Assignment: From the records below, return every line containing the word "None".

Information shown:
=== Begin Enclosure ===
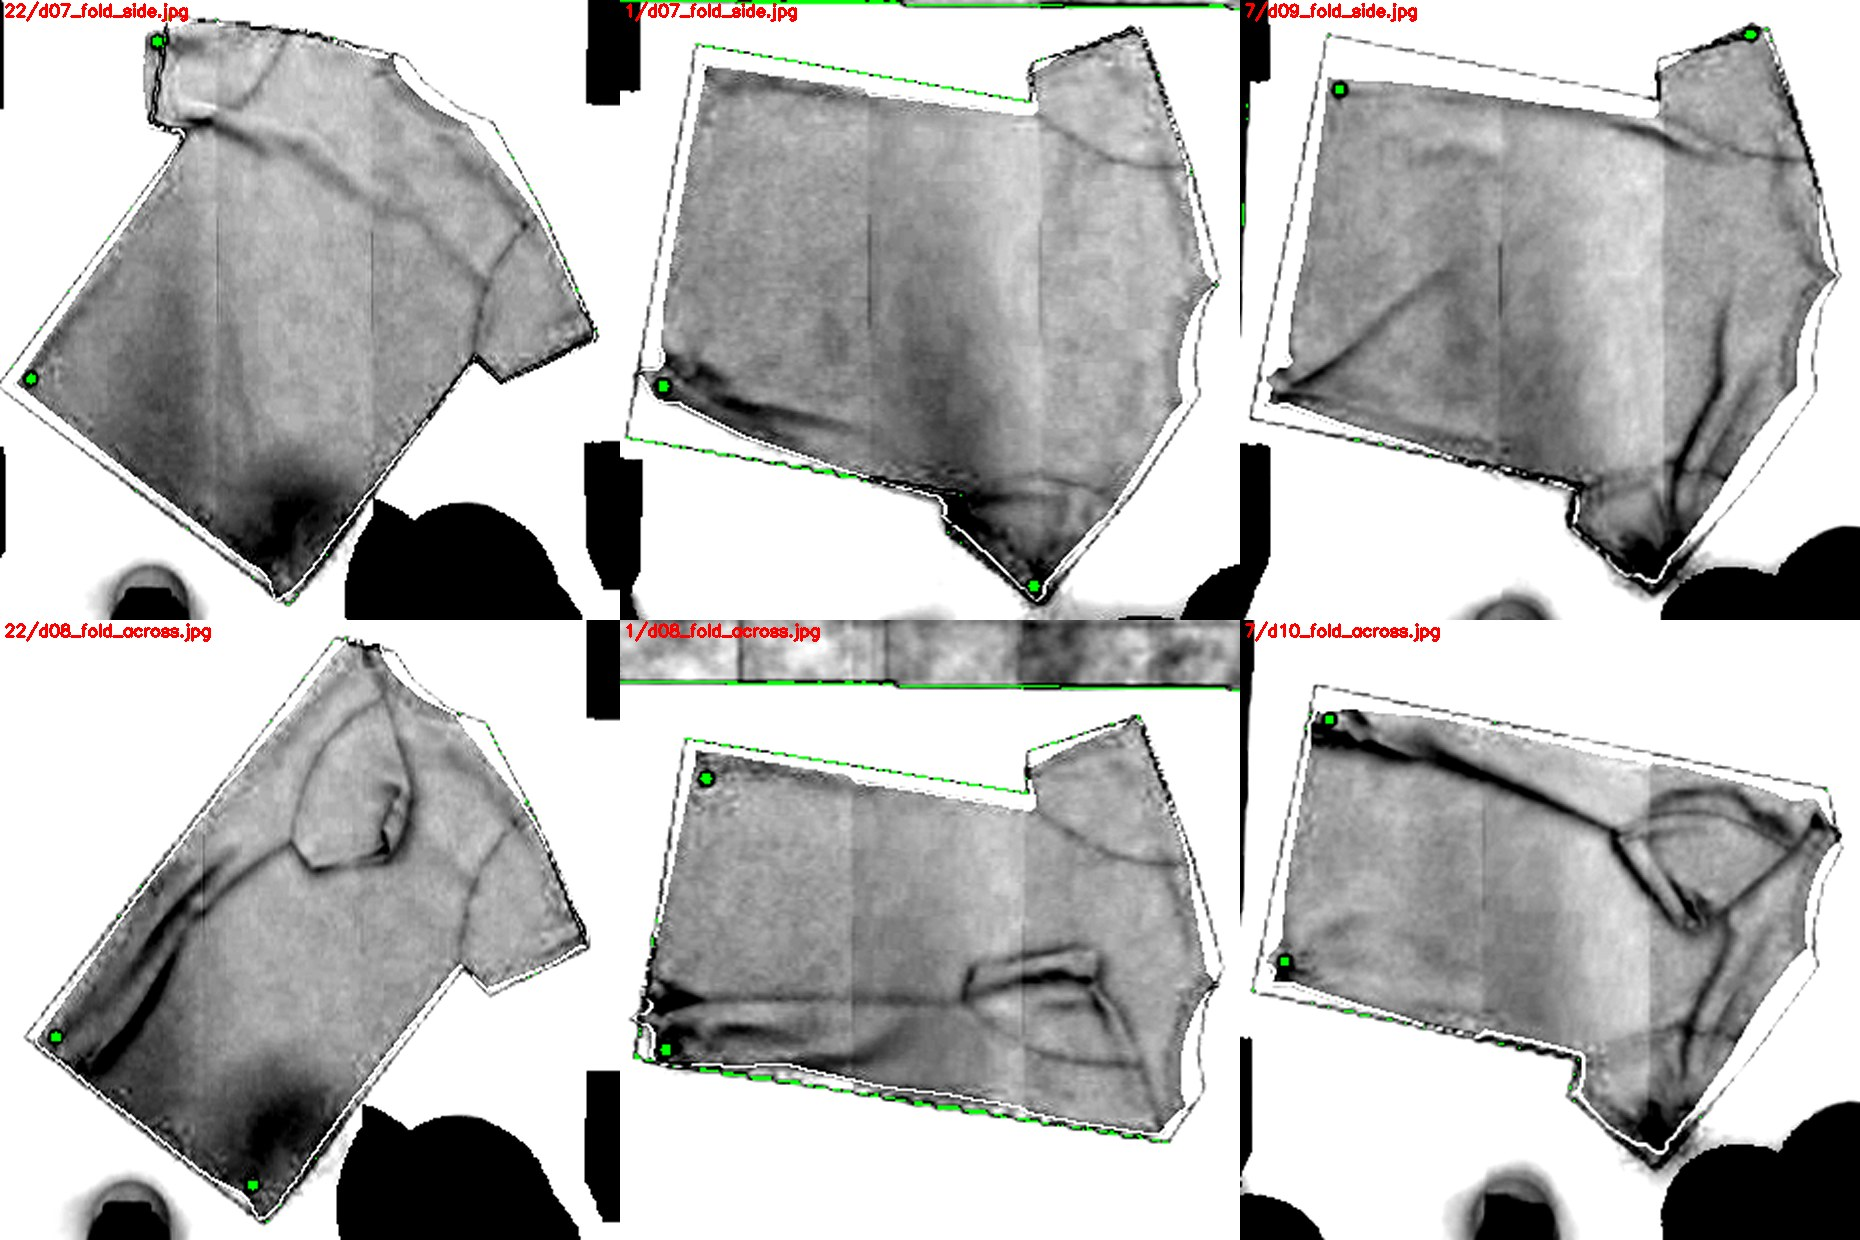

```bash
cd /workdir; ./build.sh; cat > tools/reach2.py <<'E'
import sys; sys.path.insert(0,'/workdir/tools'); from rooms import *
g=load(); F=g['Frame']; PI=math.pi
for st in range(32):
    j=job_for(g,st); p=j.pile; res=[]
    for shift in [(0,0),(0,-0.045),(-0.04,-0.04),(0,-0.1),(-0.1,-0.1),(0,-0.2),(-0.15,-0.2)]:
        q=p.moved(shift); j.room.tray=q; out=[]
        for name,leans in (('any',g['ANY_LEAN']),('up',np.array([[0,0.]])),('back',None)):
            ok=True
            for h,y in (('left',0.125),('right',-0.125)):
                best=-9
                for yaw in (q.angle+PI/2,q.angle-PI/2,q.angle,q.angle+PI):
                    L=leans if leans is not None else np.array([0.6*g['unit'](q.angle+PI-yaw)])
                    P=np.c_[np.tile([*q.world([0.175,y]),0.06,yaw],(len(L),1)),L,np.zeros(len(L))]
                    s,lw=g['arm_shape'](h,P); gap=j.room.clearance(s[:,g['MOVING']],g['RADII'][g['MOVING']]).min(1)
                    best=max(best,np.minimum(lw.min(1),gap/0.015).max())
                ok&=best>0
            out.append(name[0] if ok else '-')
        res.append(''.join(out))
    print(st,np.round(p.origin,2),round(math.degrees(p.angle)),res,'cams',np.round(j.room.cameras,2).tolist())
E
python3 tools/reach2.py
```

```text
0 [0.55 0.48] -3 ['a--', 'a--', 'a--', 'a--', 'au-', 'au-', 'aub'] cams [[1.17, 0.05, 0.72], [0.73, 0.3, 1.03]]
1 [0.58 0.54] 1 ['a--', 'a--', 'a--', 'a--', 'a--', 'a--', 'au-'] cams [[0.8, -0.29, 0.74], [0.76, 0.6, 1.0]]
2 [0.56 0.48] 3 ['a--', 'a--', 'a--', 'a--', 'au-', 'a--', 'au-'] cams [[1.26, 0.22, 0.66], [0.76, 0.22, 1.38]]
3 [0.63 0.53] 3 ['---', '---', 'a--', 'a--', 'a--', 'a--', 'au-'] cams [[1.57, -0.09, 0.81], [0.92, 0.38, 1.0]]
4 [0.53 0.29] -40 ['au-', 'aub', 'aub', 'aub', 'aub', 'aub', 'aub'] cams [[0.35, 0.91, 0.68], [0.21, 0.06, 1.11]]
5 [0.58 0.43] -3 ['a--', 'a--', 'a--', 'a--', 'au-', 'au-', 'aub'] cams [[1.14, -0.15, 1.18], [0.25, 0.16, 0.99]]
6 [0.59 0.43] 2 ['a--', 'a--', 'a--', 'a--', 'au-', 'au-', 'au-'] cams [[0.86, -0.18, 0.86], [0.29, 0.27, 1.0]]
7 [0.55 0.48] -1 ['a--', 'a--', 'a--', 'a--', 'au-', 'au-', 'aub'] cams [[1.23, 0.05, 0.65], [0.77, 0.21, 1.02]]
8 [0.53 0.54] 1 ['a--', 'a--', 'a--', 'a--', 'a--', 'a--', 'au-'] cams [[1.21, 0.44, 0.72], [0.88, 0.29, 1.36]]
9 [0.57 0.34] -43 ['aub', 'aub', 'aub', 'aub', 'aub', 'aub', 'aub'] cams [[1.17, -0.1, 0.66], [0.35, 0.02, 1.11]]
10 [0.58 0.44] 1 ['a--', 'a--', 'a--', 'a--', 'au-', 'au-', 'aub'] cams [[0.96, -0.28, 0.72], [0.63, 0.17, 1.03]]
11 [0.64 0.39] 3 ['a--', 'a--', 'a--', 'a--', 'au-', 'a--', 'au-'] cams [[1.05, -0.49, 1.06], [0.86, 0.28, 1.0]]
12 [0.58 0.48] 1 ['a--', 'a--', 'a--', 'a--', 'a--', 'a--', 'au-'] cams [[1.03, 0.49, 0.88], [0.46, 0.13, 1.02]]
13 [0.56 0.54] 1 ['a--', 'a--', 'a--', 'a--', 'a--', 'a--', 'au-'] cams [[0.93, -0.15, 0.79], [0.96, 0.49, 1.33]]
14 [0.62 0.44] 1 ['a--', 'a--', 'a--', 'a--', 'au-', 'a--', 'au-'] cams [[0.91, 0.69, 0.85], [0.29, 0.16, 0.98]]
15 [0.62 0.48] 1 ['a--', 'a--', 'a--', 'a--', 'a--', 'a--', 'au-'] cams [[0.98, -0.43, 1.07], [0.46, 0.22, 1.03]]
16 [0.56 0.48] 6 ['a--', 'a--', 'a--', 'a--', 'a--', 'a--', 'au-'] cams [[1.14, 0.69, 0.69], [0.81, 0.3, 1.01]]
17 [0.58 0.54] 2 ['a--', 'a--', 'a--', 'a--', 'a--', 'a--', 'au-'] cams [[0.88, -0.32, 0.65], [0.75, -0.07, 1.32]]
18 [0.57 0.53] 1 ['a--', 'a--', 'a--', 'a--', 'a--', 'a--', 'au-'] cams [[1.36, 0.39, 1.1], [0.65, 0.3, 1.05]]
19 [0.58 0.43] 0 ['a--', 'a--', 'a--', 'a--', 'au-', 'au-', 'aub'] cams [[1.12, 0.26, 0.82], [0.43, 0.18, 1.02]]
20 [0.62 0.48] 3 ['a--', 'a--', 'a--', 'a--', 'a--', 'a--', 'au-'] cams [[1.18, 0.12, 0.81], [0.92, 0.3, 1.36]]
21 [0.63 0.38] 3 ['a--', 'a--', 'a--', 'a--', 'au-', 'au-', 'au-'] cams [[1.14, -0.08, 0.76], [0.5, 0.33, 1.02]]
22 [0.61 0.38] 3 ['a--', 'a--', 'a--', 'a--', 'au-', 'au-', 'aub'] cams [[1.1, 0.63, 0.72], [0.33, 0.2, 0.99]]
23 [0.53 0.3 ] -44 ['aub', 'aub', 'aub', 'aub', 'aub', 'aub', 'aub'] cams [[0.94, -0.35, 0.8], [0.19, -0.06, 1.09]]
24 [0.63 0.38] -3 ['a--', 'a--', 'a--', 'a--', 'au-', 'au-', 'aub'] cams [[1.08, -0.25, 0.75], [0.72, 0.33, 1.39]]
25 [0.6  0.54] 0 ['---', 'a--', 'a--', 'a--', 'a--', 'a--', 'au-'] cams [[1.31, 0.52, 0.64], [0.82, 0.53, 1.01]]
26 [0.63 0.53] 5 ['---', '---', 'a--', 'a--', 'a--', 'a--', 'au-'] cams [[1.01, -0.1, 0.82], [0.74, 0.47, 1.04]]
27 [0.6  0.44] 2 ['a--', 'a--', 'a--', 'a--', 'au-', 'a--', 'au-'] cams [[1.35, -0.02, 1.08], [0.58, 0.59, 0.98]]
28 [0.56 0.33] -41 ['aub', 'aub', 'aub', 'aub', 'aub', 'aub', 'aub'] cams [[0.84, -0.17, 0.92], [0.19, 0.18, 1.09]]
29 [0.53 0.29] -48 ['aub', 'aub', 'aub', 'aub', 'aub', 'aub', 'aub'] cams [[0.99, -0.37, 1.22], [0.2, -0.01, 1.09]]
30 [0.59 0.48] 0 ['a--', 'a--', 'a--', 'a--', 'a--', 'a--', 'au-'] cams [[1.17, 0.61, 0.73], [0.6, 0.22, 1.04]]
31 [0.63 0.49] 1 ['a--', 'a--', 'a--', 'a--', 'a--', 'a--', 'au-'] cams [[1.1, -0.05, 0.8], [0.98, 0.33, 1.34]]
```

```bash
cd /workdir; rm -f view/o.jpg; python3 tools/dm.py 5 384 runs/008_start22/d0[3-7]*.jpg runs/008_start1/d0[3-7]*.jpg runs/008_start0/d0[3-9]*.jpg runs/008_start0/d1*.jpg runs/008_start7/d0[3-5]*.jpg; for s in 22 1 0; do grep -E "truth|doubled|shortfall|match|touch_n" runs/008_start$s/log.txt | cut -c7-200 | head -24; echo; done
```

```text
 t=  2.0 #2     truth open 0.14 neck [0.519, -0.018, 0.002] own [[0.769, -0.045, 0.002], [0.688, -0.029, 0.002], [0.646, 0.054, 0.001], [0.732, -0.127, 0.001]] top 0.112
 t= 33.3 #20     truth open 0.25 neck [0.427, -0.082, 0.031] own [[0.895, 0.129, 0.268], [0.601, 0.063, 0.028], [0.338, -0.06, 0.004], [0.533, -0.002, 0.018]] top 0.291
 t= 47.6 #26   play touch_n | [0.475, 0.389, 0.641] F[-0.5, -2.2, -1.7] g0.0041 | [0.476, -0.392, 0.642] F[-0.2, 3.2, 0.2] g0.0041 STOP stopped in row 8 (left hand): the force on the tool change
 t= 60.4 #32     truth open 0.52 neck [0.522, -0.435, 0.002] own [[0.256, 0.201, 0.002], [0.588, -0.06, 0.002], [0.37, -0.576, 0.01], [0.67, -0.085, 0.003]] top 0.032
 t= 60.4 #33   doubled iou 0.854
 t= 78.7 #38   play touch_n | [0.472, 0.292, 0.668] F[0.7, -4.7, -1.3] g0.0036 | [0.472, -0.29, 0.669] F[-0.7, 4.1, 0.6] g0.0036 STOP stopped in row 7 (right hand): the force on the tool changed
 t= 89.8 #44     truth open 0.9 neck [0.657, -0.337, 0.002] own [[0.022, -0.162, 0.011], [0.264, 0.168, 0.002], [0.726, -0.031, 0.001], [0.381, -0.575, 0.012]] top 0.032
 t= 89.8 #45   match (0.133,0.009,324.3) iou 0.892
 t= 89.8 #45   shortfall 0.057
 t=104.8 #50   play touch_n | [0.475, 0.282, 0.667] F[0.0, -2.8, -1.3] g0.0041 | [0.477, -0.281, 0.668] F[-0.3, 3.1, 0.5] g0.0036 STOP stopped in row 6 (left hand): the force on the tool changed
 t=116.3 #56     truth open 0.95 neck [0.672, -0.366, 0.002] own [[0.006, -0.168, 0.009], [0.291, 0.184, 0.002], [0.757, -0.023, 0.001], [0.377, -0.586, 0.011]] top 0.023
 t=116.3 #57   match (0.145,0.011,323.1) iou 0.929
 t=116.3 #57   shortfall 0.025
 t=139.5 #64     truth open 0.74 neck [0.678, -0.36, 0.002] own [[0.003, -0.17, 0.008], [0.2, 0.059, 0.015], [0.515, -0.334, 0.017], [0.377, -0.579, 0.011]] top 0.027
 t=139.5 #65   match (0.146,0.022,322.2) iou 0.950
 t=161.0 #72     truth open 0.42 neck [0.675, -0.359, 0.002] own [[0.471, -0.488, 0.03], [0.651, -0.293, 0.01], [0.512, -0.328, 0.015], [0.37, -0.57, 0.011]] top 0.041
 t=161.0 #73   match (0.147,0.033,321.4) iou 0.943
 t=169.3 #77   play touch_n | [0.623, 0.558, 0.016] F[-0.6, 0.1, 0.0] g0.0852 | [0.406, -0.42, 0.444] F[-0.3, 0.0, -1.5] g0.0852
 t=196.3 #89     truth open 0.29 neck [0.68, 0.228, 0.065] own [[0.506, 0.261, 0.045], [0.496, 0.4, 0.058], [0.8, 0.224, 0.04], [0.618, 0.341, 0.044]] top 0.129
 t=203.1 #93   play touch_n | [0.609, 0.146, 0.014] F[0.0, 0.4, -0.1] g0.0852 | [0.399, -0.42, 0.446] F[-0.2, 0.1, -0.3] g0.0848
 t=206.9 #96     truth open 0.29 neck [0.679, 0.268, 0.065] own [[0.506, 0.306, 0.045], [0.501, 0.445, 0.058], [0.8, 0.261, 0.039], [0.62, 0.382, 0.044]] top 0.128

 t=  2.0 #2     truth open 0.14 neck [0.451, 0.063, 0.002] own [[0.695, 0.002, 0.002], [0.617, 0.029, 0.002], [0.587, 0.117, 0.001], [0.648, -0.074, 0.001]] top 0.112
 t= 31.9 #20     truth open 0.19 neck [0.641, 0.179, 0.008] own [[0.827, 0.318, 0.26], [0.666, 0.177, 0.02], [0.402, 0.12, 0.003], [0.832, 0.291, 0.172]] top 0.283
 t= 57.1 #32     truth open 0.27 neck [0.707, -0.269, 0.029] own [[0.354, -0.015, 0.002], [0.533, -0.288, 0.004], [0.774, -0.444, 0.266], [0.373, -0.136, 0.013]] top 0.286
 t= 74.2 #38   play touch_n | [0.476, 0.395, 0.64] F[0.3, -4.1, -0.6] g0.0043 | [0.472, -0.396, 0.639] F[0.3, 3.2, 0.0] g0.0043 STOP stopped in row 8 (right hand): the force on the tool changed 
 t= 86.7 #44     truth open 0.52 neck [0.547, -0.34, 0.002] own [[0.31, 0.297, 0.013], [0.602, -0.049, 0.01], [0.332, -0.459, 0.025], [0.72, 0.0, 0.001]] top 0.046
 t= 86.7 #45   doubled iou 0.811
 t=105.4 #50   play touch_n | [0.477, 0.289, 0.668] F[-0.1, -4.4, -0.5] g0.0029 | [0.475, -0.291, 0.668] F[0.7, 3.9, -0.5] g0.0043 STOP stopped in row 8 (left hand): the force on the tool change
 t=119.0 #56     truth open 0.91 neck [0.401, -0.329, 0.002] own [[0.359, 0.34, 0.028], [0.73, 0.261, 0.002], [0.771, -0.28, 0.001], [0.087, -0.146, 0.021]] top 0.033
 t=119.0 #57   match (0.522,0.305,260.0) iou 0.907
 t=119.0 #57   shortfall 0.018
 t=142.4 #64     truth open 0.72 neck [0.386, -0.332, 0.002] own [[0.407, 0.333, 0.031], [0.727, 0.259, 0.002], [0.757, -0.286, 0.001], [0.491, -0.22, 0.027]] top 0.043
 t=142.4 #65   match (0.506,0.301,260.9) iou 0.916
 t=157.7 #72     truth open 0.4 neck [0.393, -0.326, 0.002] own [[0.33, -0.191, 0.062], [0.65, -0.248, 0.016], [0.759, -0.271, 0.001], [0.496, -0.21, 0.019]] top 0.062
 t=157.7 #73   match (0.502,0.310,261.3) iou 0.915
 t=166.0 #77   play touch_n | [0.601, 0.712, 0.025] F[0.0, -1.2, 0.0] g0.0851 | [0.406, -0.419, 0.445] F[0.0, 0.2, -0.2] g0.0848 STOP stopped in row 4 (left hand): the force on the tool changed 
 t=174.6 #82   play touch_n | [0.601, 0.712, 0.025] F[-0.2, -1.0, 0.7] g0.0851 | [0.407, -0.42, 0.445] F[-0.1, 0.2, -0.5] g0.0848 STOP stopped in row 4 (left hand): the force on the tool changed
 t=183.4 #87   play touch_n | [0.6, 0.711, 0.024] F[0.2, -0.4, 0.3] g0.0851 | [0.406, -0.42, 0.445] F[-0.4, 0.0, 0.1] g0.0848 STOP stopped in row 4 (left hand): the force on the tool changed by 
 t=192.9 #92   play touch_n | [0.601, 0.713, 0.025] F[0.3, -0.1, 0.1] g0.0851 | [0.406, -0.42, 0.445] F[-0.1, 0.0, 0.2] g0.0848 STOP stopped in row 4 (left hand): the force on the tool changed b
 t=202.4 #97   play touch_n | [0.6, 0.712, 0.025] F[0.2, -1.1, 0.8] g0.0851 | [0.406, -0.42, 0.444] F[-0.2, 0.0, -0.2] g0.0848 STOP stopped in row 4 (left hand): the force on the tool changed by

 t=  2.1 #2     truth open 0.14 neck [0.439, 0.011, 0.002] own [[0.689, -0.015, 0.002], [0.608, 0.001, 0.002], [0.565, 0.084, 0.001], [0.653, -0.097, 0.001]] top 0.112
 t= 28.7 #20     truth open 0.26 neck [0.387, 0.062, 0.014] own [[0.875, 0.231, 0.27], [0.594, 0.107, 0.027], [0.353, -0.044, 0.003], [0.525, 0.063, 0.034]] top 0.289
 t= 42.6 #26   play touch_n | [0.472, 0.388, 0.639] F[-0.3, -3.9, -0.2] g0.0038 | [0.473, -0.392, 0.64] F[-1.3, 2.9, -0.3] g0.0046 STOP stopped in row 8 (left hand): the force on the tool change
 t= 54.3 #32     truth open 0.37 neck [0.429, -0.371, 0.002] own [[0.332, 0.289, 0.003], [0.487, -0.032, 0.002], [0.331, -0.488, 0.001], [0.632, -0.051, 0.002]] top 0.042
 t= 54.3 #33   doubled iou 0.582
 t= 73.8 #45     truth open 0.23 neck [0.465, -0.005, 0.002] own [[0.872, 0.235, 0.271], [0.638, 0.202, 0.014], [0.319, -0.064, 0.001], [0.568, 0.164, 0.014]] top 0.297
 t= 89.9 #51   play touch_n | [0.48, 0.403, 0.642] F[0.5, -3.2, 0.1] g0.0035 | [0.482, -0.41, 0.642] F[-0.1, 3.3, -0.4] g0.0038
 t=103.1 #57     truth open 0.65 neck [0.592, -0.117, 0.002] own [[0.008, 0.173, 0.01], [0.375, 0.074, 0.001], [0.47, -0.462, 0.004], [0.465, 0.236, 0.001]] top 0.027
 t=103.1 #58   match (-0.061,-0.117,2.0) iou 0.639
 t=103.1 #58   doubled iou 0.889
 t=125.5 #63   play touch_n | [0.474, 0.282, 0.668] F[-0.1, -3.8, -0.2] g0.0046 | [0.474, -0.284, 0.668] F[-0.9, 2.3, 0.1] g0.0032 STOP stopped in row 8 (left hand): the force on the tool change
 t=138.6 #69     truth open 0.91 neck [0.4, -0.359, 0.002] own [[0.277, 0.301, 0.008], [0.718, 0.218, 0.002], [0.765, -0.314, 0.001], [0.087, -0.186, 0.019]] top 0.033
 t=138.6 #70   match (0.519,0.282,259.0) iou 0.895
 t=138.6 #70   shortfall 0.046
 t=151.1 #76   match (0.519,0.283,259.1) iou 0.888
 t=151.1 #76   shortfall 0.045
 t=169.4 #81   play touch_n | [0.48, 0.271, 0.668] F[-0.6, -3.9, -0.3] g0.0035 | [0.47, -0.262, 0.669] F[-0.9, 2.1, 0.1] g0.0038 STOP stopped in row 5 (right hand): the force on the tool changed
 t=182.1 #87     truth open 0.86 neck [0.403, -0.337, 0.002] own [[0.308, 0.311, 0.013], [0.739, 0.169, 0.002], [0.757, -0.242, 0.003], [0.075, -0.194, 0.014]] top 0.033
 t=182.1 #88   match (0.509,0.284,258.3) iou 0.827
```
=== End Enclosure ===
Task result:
        for name,leans in (('any',g['ANY_LEAN']),('up',np.array([[0,0.]])),('back',None)):
                    L=leans if leans is not None else np.array([0.6*g['unit'](q.angle+PI-yaw)])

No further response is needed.